Joe Oliver

Personal information
- Full name: Joseph Oliver
- Born: c. 1905 Maryport, Cumbria, England
- Died: 11 June 1966 (aged 61) Hull, England

Playing information
- Position: Fullback, Centre
Club
| Years | Team | Pld | T | G | FG | P |
| 19??–2? | Huddersfield |  |  |  |  |  |
| 192?–28 | Batley |  |  |  |  |  |
| 1928–37 | Hull FC | 426 | 152 | 687 |  | 1842 |
| 1938–40 | Hull Kingston Rovers | 34 | 4 | 36 | 0 | 84 |
| 1943–45 | Hull FC |  |  |  |  |  |
|  | Total | 460 | 156 | 723 | 0 | 1926 |
Representative
| Years | Team | Pld | T | G | FG | P |
| 192?–?? | Cumberland | 35 |  |  |  |  |
| 1928–36 | England | 4 | 2 | 0 | 0 | 6 |
| 1928 | Great Britain | 4 | 1 | 0 | 0 | 3 |

Coaching information
Club
| Years | Team | Gms | W | D | L | W% |
| 1949–50 | Hull FC |  |  |  |  |  |
- Source:

= Joe Oliver (rugby league) =

GB & England international rugby league footballer

Joseph Oliver (c. 1905 – 11 June 1966) was an English professional rugby league footballer who played in the 1920s, 1930s and 1940s. He played at representative level for Great Britain, England and Cumberland, and at club level for Huddersfield, Batley, Hull F.C. (two spells), and Hull Kingston Rovers, as a , or , and was captain of Hull during the 1930–31, 1933–34, 1934–35 and 1935–36 seasons.

==Background==
Oliver was born in Maryport, Cumberland, England.

==Playing career==

Oliver won caps for England while at Batley in 1928 against Wales, and won caps for Great Britain in 1928 against Australia (3 matches), and New Zealand.

Oliver won further caps for England while at Hull in 1933 against Australia, and in 1936 against Wales, and France. He also represented Cumberland.

Oliver played, was captain, and scored two tries, and five conversions in Hull FC's 21-2 victory over Widnes in the Championship Final during the 1935-36 season.

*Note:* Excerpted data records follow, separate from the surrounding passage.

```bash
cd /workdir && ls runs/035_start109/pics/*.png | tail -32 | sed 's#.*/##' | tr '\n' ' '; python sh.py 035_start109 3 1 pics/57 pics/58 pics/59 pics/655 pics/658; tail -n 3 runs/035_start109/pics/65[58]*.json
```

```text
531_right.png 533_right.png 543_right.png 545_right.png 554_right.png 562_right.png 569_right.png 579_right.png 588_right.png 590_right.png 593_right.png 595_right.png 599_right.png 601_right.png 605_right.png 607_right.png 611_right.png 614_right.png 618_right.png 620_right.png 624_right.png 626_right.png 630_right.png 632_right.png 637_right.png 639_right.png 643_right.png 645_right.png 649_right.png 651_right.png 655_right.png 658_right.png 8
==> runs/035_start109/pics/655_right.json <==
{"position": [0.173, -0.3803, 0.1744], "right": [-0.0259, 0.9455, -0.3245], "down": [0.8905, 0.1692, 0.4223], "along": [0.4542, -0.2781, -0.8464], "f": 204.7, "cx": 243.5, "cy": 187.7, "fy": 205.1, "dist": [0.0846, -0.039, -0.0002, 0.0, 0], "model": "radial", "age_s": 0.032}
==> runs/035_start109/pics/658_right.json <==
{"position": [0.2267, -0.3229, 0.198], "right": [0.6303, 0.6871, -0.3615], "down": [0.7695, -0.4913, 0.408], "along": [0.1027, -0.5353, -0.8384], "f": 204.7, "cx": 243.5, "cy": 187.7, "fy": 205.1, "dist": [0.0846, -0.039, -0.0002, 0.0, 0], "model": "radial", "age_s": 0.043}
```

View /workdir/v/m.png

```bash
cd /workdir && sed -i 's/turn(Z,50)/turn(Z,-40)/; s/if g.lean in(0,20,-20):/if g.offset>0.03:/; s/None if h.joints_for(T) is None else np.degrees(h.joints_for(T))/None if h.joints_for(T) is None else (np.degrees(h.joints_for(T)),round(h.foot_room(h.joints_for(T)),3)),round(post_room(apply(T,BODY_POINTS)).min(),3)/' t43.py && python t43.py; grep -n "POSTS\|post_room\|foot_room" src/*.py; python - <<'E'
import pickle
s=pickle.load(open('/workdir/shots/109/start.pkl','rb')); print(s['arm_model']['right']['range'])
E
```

Oliver played, and was captain in Hull FC's victory in the Yorkshire League during the 1935-36 season.

The Hull F.C club song 'Old Faithful' also comes from Joe Oliver's time at the club. Joe was nicknamed 'The Points Machine' and 'Old Faithful' by the club's supporters, due to his consistent and prolific scoring rate. In 1933 when Gene Autry released his song about an 'old faithful' horse the fans adopted it for Joe. The song has adapted slightly since that time but can still be accredited to Joe's time at the club.

Oliver set Hull FC's "Most Career Goals" record with 687-goals, and Hull FC's "Most Career Points" record with 1842-points scored between 1928-37 & 1943-45.